Why a C core

Speed comes first in turbohtml, ahead of ease of maintenance. The tokenizer, the WHATWG tree builder, the CSS and XPath engines, escaping, and serialization run in C over a single arena that holds no Python objects; Python appears only at the typed edge, where a thin facade wraps the nodes you touch. This page explains what the C core buys and how it is laid out, then works through escaping and unescaping as the concrete case.

One arena per parse

A parse allocates its whole tree from one bump-allocated arena: a growing block of memory the builder hands out by advancing a pointer, never freeing an individual node. Every element, attribute, and run of text lives in that block as a compact C record with integer offsets into the source, not as a Python object.
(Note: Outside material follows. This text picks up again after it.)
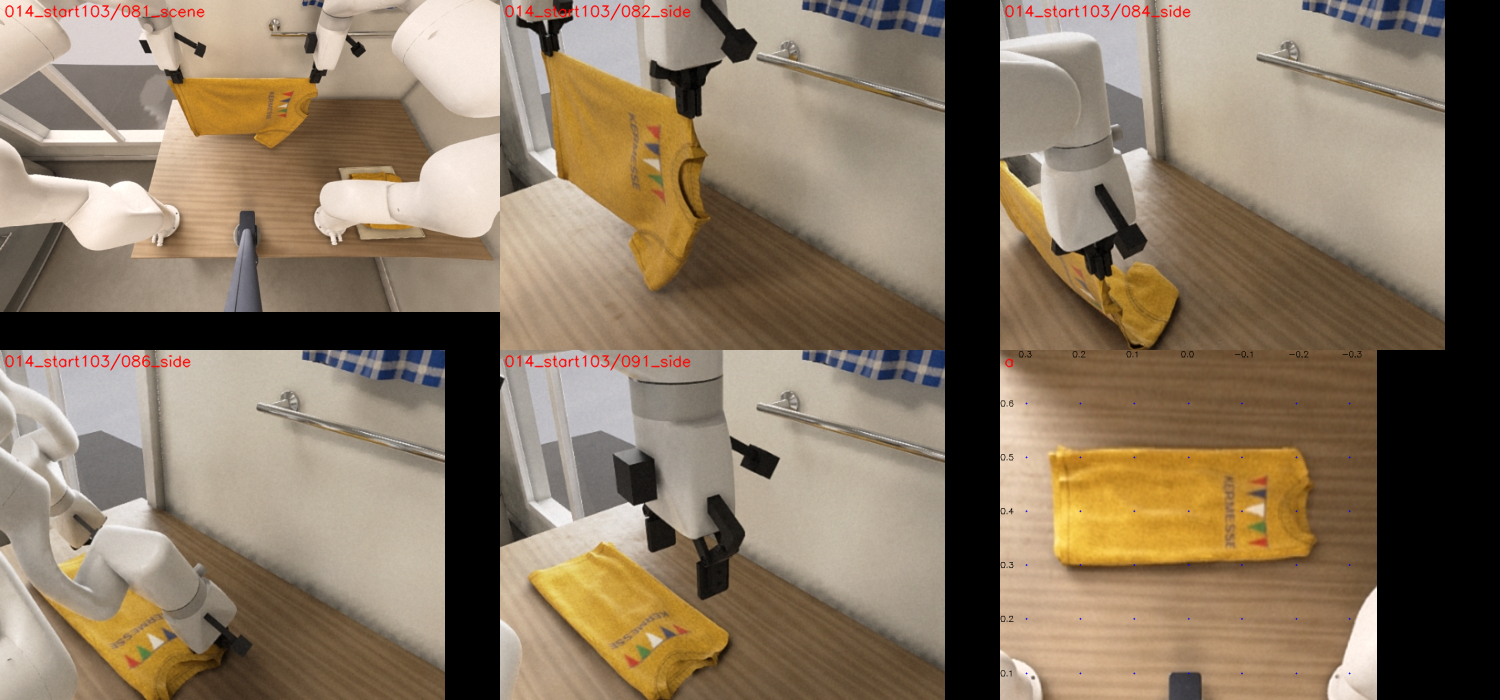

The design follows the lexbor and html5ever layouts turbohtml benchmarks against. Two properties fall out of it. Allocation is close to free, so building a tree of a hundred thousand nodes costs one arena walk rather than a hundred thousand malloc calls. And the tree frees in one step when the arena drops, so there is no per-node reference counting on the hot path.

The Python objects you handle are wrappers created lazily: a turbohtml.Node materializes when you reach a node, and it forwards to the arena record underneath. A tree you never walk into never allocates a wrapper. A read snapshots the arena before it hands control to any Python callback, which is what lets a walk stay consistent under concurrent edits (see Free-threading).

Subsystem map

The C sources under src/turbohtml/_c split by subsystem so each reads on its own, one concern at a time:

  • core – the arena, the atom table that interns tag and attribute names, and the shared string and vector primitives the rest build on.

  • tokenizer – the WHATWG tokenization state machine.

  • dom – the tree builder and the node model every query and edit runs against.

  • query – the CSS selector matcher, the find filter grammar, and the XPath 1.0 engine.

  • css – the CSS parser and the cascade that resolves a computed style.

  • js – the JavaScript tokenizer and minifier.

  • clean – the allowlist sanitizer, the autolinker, and the HTML minifier.

  • extract – main-content isolation, table reading, and structured-data collection.

  • serialize – HTML, Markdown, and plain-text output, plus canonicalization.

  • encoding – the byte sniffer and the incremental decoder.

  • unicode – normalization and the case-folding tables.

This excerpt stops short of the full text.